British Saloon / Touring Car Championship
- Years active: 1985–1986, 1988–1990
- Teams: Industrial Control Services Ltd Hughes of Beaconsfield Kaliber Racing John Maguire Racing ICS plc
- Starts: 8
- Wins: 2
- Poles: 0
- Fastest laps: 0 (1 in class)
- Best finish: 21st in 1985

Championship titles
- 1979 1979: British Formula Ford 1600 BARC Formula Ford 1600

= David Sears (racing driver) =

British racing driver (born 1955)

David John Charles Sears (born 9 December 1955) is a British businessman and former racing driver. He is the son of touring car legend Jack Sears.

==Biography==
The Sears dynasty has been involved in motor racing for nearly 100 years and four generations. David won two British Formula Ford Championships in 1979 and then raced in Formula 3 against Nigel Mansell and Stefan Johansson with much success. Sears was asked to test for Lotus in Formula One but ultimately Nigel Mansell got the drive and Sears switched to racing touring cars for Ford, Toyota and Jaguar in the European Touring Car Championship. He then raced for Toyota in Japan in Group C and Pontiac in the USA. In 1989, Sears raced for Aston Martin in the World Sports Car Championship and Le Mans. In 1990, Sears finished third at Le Mans in a Porsche 962 with Tiff Needell and Anthony Reid.

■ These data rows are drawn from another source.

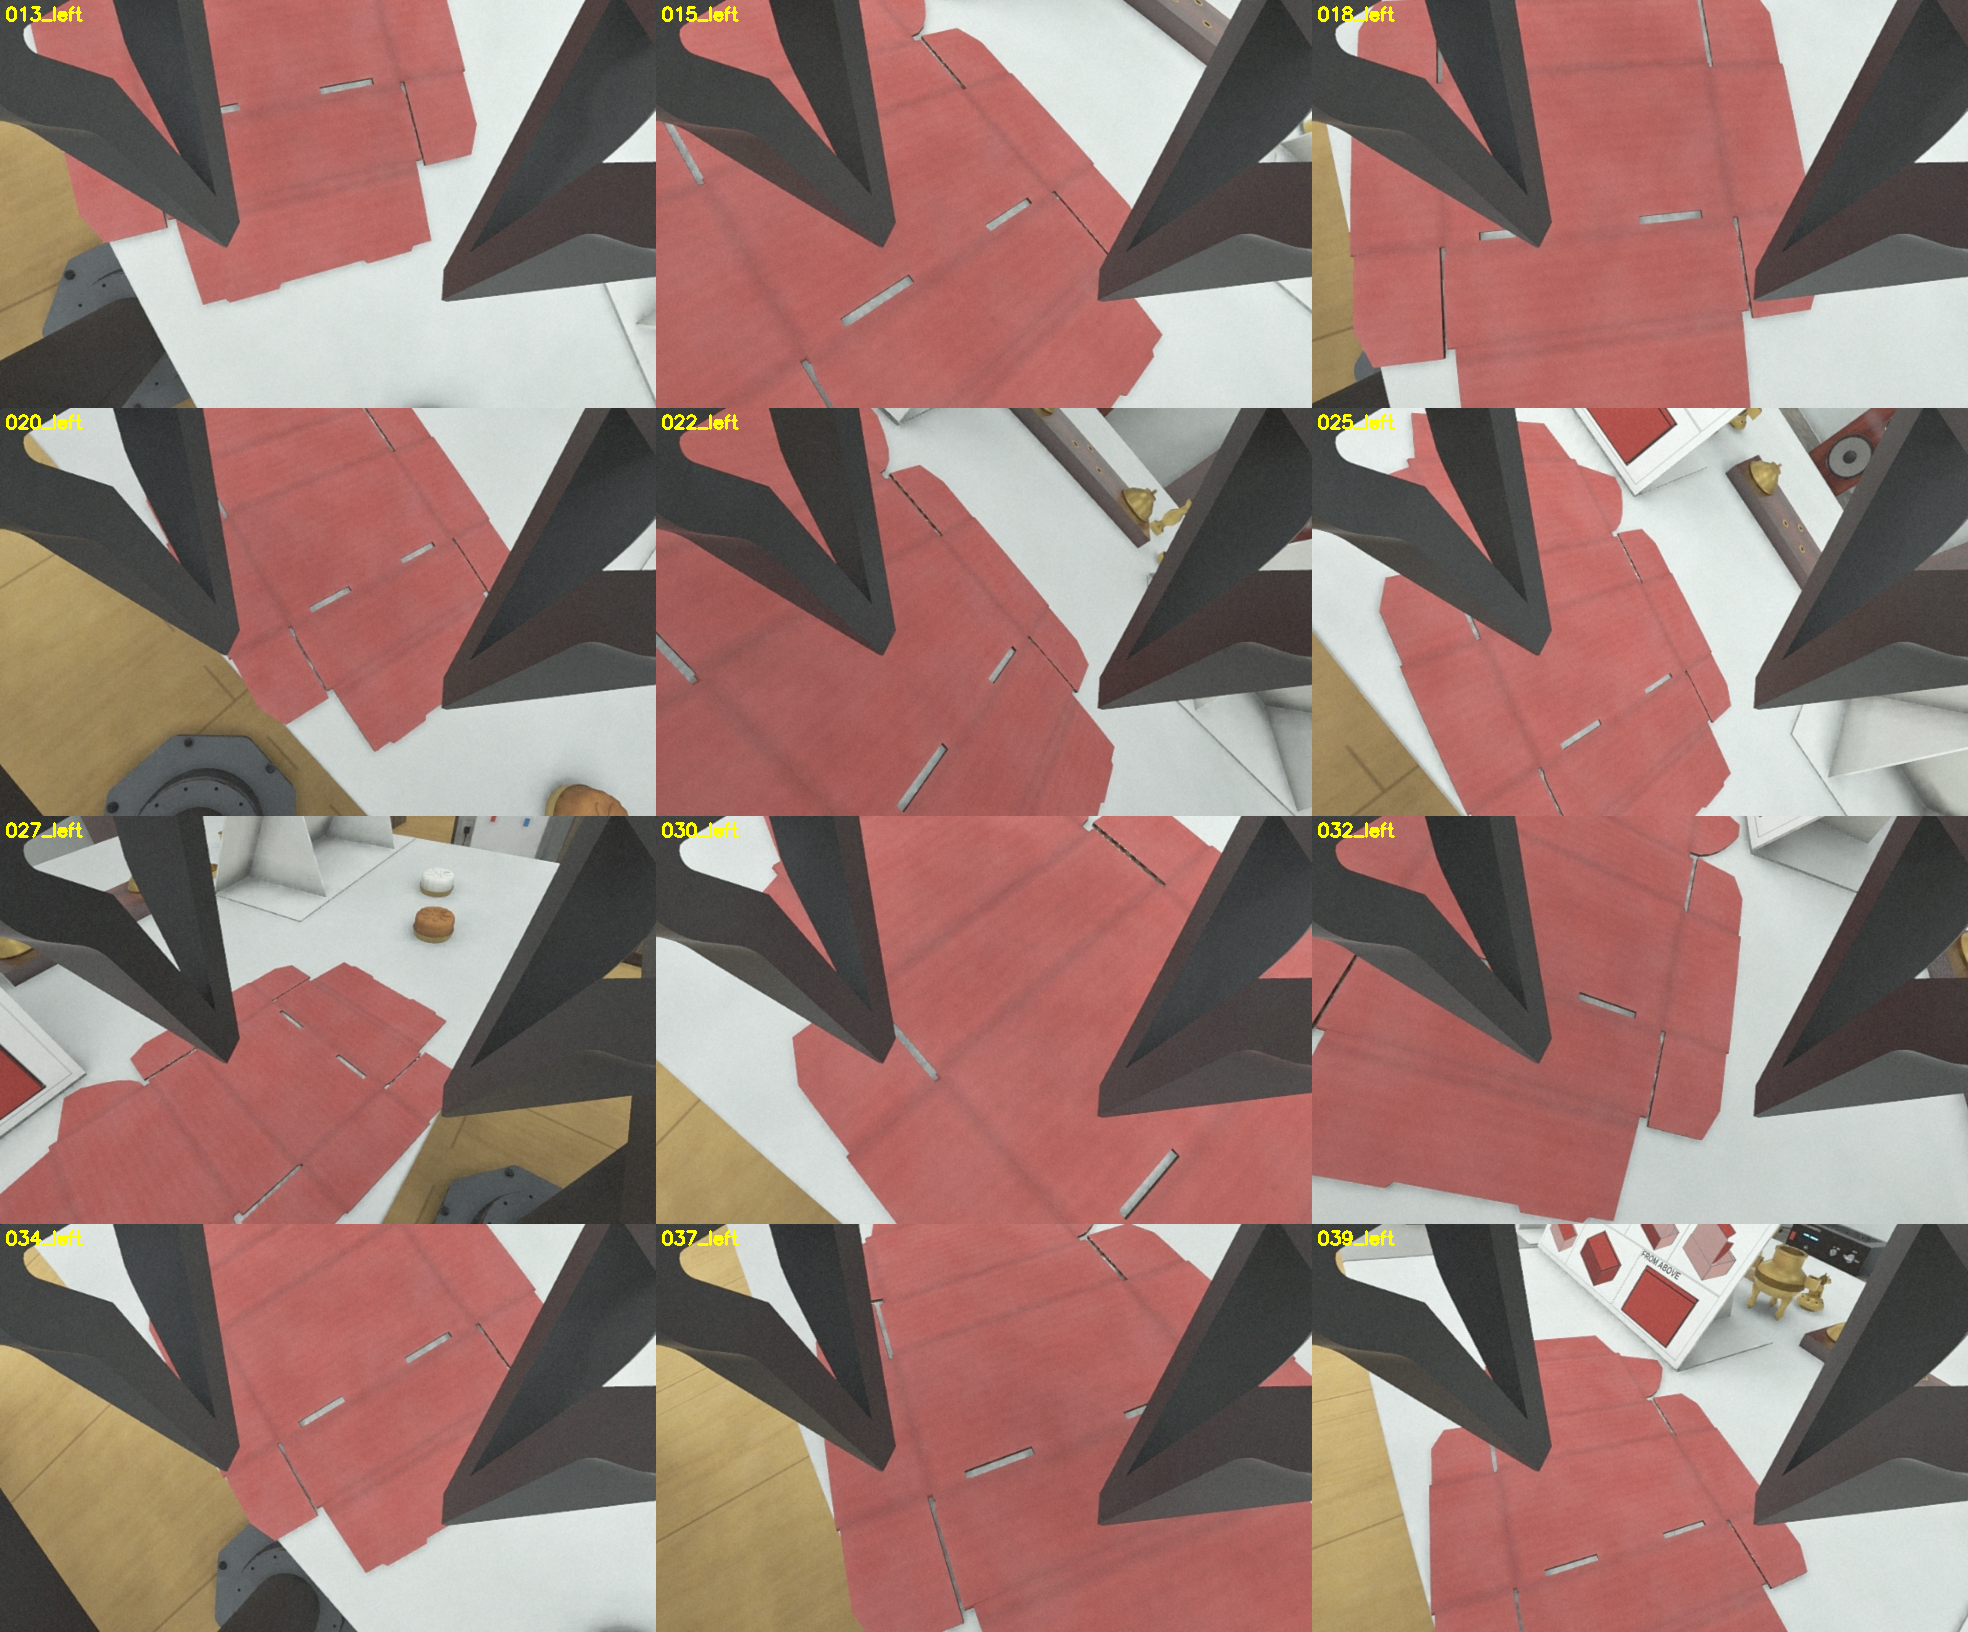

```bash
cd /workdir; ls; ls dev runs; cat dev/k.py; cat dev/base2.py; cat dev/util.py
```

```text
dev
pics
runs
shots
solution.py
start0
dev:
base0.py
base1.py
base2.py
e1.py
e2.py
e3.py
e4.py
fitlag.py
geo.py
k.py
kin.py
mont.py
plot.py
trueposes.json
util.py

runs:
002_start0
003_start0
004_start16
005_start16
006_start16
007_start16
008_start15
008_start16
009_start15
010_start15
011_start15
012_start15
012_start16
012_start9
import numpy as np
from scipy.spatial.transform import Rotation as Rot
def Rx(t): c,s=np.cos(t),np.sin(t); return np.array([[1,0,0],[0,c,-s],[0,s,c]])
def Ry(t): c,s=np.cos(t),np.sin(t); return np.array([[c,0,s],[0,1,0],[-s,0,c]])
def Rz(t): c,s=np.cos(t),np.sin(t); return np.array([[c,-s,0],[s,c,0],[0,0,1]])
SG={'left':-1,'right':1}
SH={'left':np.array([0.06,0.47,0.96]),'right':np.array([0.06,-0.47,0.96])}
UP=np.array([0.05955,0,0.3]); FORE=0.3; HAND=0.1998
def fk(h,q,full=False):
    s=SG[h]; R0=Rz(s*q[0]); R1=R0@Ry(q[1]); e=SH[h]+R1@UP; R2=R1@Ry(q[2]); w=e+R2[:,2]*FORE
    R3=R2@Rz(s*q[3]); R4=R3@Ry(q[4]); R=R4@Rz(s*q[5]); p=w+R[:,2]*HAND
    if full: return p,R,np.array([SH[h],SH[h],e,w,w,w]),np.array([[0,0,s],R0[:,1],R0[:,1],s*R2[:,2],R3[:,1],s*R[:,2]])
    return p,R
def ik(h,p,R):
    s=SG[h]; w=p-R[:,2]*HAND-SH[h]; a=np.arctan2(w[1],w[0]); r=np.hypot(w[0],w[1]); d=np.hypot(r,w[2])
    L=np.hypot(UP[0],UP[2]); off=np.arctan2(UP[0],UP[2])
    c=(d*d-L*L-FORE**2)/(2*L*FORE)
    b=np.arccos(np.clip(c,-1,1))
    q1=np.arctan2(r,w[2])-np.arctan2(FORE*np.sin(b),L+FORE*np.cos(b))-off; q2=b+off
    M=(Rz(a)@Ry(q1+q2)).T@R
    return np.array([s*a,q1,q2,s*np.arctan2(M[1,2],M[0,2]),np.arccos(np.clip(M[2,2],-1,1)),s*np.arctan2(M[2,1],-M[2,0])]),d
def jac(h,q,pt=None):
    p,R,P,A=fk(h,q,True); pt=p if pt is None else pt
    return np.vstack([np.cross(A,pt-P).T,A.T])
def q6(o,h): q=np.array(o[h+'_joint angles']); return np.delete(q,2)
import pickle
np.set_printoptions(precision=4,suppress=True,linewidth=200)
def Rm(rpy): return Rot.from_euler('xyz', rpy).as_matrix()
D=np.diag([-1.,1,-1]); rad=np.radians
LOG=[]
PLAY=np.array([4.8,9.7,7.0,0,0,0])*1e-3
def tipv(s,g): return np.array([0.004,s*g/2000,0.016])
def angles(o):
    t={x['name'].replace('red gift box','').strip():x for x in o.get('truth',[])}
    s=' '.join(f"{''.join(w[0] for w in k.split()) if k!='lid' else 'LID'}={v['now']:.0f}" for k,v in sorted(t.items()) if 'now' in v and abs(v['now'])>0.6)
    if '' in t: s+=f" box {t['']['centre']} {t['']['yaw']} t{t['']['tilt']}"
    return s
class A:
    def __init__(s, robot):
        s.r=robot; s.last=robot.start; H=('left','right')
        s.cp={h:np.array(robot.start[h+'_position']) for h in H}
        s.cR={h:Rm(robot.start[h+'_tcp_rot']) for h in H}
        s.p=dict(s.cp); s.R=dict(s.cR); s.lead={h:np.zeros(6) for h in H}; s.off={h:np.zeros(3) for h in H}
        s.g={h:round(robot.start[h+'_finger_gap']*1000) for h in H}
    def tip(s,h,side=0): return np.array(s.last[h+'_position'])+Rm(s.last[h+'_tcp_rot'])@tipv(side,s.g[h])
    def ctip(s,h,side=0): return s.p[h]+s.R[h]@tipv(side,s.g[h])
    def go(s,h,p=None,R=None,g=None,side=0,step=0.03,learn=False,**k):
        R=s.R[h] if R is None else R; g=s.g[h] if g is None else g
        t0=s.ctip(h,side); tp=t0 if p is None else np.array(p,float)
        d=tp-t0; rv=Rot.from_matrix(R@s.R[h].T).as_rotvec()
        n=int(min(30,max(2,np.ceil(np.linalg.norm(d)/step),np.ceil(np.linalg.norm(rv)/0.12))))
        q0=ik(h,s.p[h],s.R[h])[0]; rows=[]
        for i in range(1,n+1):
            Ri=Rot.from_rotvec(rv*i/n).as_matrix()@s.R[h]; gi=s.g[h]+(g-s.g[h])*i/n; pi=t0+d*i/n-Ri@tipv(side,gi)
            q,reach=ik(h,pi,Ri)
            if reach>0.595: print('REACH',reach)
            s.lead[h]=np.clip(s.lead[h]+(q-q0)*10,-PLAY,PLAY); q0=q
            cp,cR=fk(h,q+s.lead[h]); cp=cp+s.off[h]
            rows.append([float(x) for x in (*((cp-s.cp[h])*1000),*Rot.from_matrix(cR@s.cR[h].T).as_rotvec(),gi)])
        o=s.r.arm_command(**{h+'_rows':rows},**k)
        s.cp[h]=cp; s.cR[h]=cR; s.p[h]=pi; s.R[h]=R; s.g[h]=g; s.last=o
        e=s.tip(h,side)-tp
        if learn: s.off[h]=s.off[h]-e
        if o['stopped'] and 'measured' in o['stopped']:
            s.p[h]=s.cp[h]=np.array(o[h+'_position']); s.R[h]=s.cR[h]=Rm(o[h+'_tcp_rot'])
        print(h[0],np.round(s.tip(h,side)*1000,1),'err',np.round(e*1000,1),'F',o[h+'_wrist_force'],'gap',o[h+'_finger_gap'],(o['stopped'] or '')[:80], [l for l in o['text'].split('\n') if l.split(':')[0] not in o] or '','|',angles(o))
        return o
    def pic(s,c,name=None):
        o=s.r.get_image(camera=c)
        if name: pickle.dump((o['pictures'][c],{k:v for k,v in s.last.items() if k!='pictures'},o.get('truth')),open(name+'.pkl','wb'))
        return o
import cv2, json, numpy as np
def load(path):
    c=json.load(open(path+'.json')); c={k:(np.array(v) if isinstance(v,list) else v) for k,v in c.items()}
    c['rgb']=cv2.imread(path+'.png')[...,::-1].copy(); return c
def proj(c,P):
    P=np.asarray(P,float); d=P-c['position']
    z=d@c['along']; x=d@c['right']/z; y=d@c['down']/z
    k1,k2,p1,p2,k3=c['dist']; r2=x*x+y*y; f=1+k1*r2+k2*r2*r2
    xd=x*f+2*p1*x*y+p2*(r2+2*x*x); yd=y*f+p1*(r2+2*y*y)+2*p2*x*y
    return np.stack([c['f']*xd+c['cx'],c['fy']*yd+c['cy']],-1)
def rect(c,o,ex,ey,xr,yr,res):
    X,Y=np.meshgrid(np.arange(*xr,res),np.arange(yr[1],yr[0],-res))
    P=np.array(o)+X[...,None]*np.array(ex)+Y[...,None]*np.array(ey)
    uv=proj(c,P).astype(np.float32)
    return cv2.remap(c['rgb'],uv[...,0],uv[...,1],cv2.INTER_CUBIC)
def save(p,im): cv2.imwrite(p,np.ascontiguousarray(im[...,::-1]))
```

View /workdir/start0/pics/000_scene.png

Sears had started his own racing team in 1987 and in 1992 he stopped racing to concentrate on his racing team and other business activities. His racing teams under David Sears Motorsport and Super Nova have won 16 Championships in 26 years and produced more than 20 Formula One drivers, including Jan Magnussen, Taki Inoue, Ricardo Zonta, Juan Pablo Montoya, Mark Webber and Sebastian Bourdais. Sears has also managed several of these drivers.

Sears is the great-grandson of John Sears who founded Sears Holdings, the boot and shoe empire in Northampton. John Sears was the first person to establish chain shops throughout Great Britain. He died aged 46 owning two shoe factories and over 900 freehold shops. With no tax planning and tax at 98% the family lost the business to Charles Clore in one of the biggest corporate takeovers at the time. The remnants of that empire and some of the best prime retail sites in Great Britain are now owned by Philip Green and his company Arcadia for Topshop and BHS.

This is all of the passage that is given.